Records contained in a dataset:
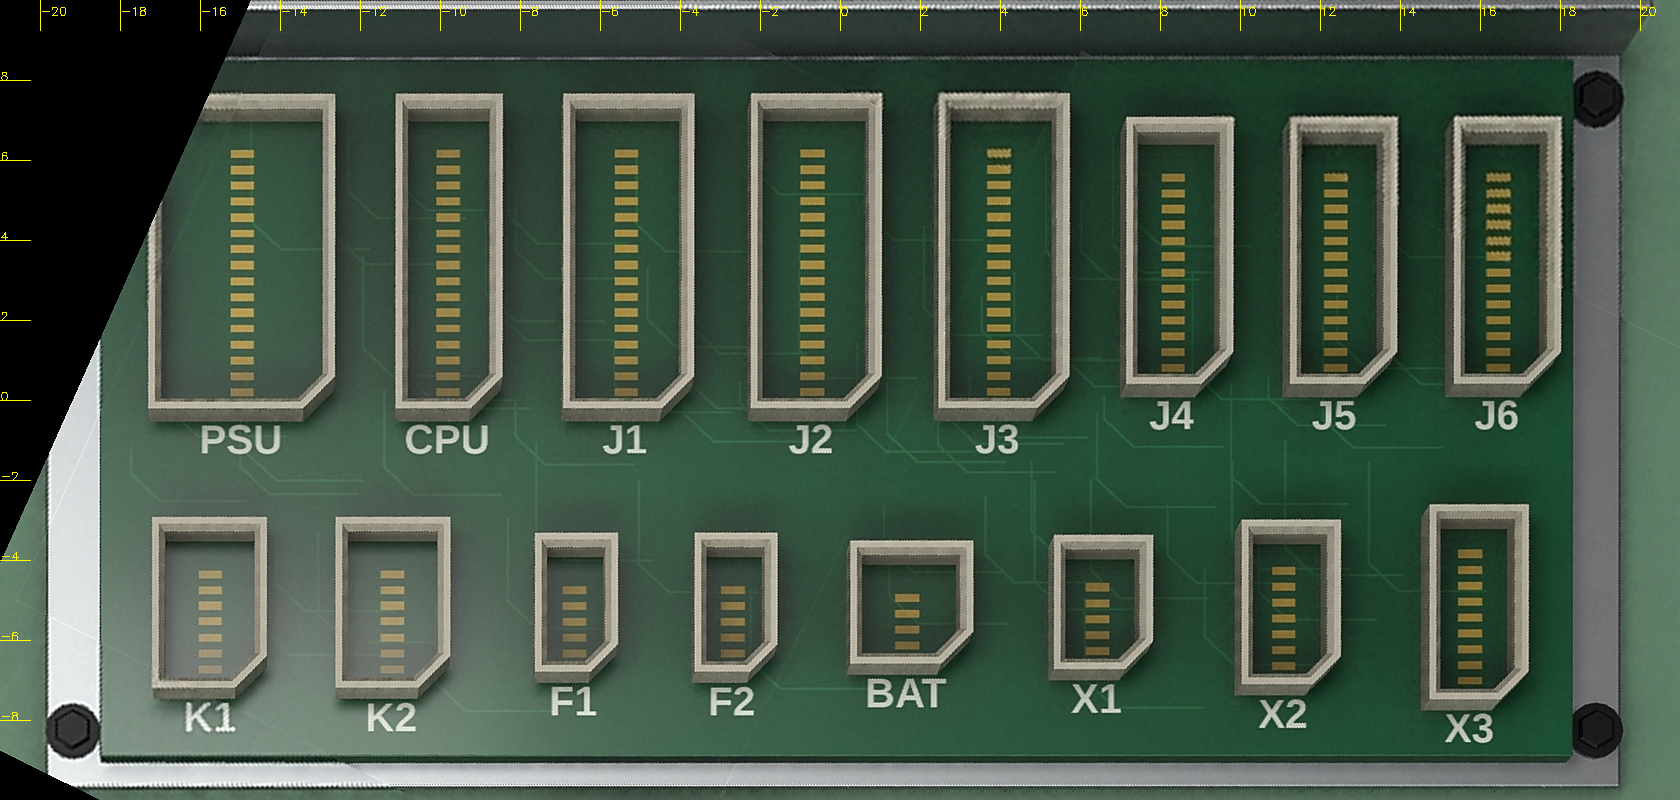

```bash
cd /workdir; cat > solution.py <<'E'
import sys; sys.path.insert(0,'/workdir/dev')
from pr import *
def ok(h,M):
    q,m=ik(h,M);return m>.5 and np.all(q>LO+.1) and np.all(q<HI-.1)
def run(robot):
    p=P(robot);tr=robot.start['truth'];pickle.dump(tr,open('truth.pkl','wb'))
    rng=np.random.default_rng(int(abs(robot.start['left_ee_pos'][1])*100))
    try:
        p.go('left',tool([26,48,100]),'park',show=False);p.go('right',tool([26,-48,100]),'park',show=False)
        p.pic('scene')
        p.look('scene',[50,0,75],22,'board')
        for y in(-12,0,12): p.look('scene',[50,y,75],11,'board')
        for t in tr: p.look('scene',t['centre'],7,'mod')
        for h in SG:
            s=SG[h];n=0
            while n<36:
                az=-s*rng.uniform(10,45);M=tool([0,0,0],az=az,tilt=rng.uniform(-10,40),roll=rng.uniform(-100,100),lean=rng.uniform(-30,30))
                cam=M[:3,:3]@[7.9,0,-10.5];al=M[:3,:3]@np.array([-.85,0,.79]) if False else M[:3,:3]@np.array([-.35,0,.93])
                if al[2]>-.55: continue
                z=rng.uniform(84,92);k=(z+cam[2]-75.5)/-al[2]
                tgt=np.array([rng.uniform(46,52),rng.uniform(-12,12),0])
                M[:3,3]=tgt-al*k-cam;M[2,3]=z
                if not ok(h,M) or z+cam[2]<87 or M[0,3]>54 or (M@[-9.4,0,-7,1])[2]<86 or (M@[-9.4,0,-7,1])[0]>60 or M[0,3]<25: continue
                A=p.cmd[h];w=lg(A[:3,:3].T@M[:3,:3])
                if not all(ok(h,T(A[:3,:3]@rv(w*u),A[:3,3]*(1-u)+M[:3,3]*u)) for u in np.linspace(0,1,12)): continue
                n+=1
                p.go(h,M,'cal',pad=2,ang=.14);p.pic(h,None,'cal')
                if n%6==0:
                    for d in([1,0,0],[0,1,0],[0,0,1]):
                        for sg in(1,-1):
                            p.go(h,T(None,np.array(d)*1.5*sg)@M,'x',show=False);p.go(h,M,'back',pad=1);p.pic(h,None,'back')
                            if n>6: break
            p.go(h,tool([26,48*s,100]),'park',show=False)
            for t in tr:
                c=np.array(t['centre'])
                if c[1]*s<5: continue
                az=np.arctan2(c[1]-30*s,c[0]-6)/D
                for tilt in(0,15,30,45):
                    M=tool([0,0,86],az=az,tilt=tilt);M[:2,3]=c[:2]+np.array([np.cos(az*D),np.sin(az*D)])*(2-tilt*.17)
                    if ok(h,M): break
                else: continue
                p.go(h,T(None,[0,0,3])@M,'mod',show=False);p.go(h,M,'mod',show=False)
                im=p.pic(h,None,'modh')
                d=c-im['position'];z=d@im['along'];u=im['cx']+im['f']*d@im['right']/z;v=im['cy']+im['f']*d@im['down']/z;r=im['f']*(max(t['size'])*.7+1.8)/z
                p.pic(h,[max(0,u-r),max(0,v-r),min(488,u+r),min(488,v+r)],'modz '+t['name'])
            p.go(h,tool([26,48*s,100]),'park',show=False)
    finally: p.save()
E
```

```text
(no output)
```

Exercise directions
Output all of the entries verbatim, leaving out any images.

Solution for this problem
```bash
cd /workdir; cat > solution.py <<'E'
import sys; sys.path.insert(0,'/workdir/dev')
from pr import *
def ok(h,M):
    q,m=ik(h,M);return m>.5 and np.all(q>LO+.1) and np.all(q<HI-.1)
def run(robot):
    p=P(robot);tr=robot.start['truth'];pickle.dump(tr,open('truth.pkl','wb'))
    rng=np.random.default_rng(int(abs(robot.start['left_ee_pos'][1])*100))
    try:
        p.go('left',tool([26,48,100]),'park',show=False);p.go('right',tool([26,-48,100]),'park',show=False)
        p.pic('scene')
        p.look('scene',[50,0,75],22,'board')
        for y in(-12,0,12): p.look('scene',[50,y,75],11,'board')
        for t in tr: p.look('scene',t['centre'],7,'mod')
        for h in SG:
            s=SG[h];n=0
            while n<36:
                az=-s*rng.uniform(10,45);M=tool([0,0,0],az=az,tilt=rng.uniform(-10,40),roll=rng.uniform(-100,100),lean=rng.uniform(-30,30))
                cam=M[:3,:3]@[7.9,0,-10.5];al=M[:3,:3]@np.array([-.85,0,.79]) if False else M[:3,:3]@np.array([-.35,0,.93])
                if al[2]>-.55: continue
                z=rng.uniform(84,92);k=(z+cam[2]-75.5)/-al[2]
                tgt=np.array([rng.uniform(46,52),rng.uniform(-12,12),0])
                M[:3,3]=tgt-al*k-cam;M[2,3]=z
                if not ok(h,M) or z+cam[2]<87 or M[0,3]>54 or (M@[-9.4,0,-7,1])[2]<86 or (M@[-9.4,0,-7,1])[0]>60 or M[0,3]<25: continue
                A=p.cmd[h];w=lg(A[:3,:3].T@M[:3,:3])
                if not all(ok(h,T(A[:3,:3]@rv(w*u),A[:3,3]*(1-u)+M[:3,3]*u)) for u in np.linspace(0,1,12)): continue
                n+=1
                p.go(h,M,'cal',pad=2,ang=.14);p.pic(h,None,'cal')
                if n%6==0:
                    for d in([1,0,0],[0,1,0],[0,0,1]):
                        for sg in(1,-1):
                            p.go(h,T(None,np.array(d)*1.5*sg)@M,'x',show=False);p.go(h,M,'back',pad=1);p.pic(h,None,'back')
                            if n>6: break
            p.go(h,tool([26,48*s,100]),'park',show=False)
            for t in tr:
                c=np.array(t['centre'])
                if c[1]*s<5: continue
                az=np.arctan2(c[1]-30*s,c[0]-6)/D
                for tilt in(0,15,30,45):
                    M=tool([0,0,86],az=az,tilt=tilt);M[:2,3]=c[:2]+np.array([np.cos(az*D),np.sin(az*D)])*(2-tilt*.17)
                    if ok(h,M): break
                else: continue
                p.go(h,T(None,[0,0,3])@M,'mod',show=False);p.go(h,M,'mod',show=False)
                im=p.pic(h,None,'modh')
                d=c-im['position'];z=d@im['along'];u=im['cx']+im['f']*d@im['right']/z;v=im['cy']+im['f']*d@im['down']/z;r=im['f']*(max(t['size'])*.7+1.8)/z
                p.pic(h,[max(0,u-r),max(0,v-r),min(488,u+r),min(488,v+r)],'modz '+t['name'])
            p.go(h,tool([26,48*s,100]),'park',show=False)
    finally: p.save()
E
```

```text
(no output)
```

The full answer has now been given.